Along the way I met a couple of painters. There were famous ones among them: Gustav Klimt in The Painted Kiss by Elizabeth Hickey, the Old Masters by Thomas Bernhard, Artemisia by Anna Banti, Frieda Kahlo in A Love Letter from a Stray Moon by Jay Griffiths, Francisco de Goya in This is the Hour by Lion Feuchtwanger and Vincent Van Gogh in Lust for Life by Irving Stone. And some fictitious painters crossed my way. One did The Flanders Panel by Arturo Pérez-Reverte and An Artist of the Floating World by Kazuo Ishiguro could have known The Dragon Painter by Mary McNeil Fenollosa. My final read of this year intimately acquainted me with a painter who suffered from terrible Boredom by Alberto Moravia.

Two high-ranking travel companions were The Green Pope by Miguel Ángel Asturias and The Pope's Daughter by Dario Fo. And then there is the feline narrator of I Am a Cat by Natsume Sōseki. The animals in the titles of The Pigeon by Patrick Süskind and The Giraffe's Neck by Judith Schalansky only serve as starting points for stories surrounding a bank security guard and a biology teacher respectively. The Roots of Heaven by Romain Gary, on the other hand, is one of the first novels dealing with environmental and wild life protection criticising large-scale elephant hunt in Africa.

Seven of my reads were from the pen of recipients of the Nobel Prize in Literature or actually only six because I reviewed An Artist of the Floating World by Kazuo Ishiguro in July, i.e. three months before the author was announced the laureate of 2017. The other six were: The Green Pope by Miguel Ángel Asturias (1967), Billiards at Half Past Nine by Heinrich Böll (1972), Darkness Visible by William Golding (1983), The Trolley by Claude Simon (1985), The Pope's Daughter by Dario Fo (1997), and A Bend in the River by V. S. Naipaul (2001).

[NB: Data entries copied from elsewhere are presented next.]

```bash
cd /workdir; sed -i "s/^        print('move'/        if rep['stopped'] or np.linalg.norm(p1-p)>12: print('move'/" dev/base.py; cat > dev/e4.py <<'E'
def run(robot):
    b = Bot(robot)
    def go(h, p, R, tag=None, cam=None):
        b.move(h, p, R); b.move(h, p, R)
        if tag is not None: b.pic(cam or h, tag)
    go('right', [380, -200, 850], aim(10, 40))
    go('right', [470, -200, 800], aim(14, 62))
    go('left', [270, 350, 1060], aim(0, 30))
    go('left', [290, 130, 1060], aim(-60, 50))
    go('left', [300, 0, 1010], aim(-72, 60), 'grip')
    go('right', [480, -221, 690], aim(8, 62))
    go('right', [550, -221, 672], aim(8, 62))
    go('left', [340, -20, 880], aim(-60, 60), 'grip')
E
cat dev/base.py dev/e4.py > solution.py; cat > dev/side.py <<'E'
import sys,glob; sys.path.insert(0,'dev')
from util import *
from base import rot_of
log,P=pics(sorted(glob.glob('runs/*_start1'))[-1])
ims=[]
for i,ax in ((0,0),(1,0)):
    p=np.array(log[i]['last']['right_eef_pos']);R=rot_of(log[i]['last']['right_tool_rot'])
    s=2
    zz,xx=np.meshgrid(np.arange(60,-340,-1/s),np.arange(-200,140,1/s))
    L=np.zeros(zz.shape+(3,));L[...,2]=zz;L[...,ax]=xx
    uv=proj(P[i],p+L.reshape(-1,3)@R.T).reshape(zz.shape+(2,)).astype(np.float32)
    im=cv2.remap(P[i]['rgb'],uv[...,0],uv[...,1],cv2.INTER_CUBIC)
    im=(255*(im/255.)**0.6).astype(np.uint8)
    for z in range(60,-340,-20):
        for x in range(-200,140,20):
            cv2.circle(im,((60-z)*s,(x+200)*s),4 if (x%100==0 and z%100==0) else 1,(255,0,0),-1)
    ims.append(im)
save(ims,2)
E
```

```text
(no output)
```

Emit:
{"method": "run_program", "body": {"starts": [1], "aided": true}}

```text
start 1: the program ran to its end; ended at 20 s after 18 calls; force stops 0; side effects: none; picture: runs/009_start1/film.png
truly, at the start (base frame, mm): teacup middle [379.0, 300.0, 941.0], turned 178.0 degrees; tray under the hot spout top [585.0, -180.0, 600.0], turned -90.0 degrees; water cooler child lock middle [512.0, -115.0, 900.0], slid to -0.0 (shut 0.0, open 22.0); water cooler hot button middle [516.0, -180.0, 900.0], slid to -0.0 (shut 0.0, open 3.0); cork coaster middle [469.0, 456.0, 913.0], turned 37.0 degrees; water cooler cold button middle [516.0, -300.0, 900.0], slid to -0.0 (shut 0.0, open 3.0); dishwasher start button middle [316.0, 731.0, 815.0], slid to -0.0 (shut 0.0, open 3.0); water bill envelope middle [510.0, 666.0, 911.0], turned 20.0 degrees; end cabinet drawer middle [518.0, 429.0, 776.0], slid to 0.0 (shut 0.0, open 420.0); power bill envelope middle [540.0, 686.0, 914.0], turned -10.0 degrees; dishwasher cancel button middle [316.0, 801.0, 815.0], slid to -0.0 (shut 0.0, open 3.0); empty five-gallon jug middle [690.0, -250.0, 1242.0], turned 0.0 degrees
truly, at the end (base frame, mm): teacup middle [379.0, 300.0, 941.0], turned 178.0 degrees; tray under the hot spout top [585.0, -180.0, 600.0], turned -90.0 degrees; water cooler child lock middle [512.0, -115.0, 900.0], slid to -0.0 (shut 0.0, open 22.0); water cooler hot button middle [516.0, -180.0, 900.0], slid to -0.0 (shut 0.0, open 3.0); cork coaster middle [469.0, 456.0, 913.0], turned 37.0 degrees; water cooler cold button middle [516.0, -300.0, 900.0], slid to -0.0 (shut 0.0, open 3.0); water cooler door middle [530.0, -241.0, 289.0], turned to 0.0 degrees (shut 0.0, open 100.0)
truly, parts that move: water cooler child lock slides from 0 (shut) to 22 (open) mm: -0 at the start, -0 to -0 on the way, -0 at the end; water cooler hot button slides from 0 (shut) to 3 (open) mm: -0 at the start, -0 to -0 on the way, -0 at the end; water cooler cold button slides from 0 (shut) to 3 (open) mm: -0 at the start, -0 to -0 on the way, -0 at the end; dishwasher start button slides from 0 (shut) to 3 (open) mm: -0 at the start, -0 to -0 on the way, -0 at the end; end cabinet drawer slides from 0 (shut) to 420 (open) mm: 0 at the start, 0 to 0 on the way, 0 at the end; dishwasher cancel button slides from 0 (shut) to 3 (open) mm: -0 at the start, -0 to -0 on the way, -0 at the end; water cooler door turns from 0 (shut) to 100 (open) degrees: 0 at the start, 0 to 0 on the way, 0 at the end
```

Mere coincidence has it that during the past 52 weeks I also reviewed seven epistolary novels here on Edith’s Miscellany, namely So Long a Letter by Mariama Bâ, Black Box by Amos Oz, Letters to Felician by Ingeborg Bachmann, A Meeting by the River by Christopher Isherwood, A Love Letter from a Stray Moon by Jay Griffiths, Kinshu. Autumn Brocade by Miyamoto Teru, and The Heart by Else Lasker-Schüler.

Only one book is eligible for my personal reading special about The Great War in Literature (»»» see The Great War post with the book list), namely To Arms! by Marcelle Tinayre.

And which were my favourite reads this year? Billiards at Half Past Nine by Heinrich Böll, The Roots of Heaven by Romain Gary, and A Bend in the River by V. S. Naipaul… in alphabetical order by the authors’ family names.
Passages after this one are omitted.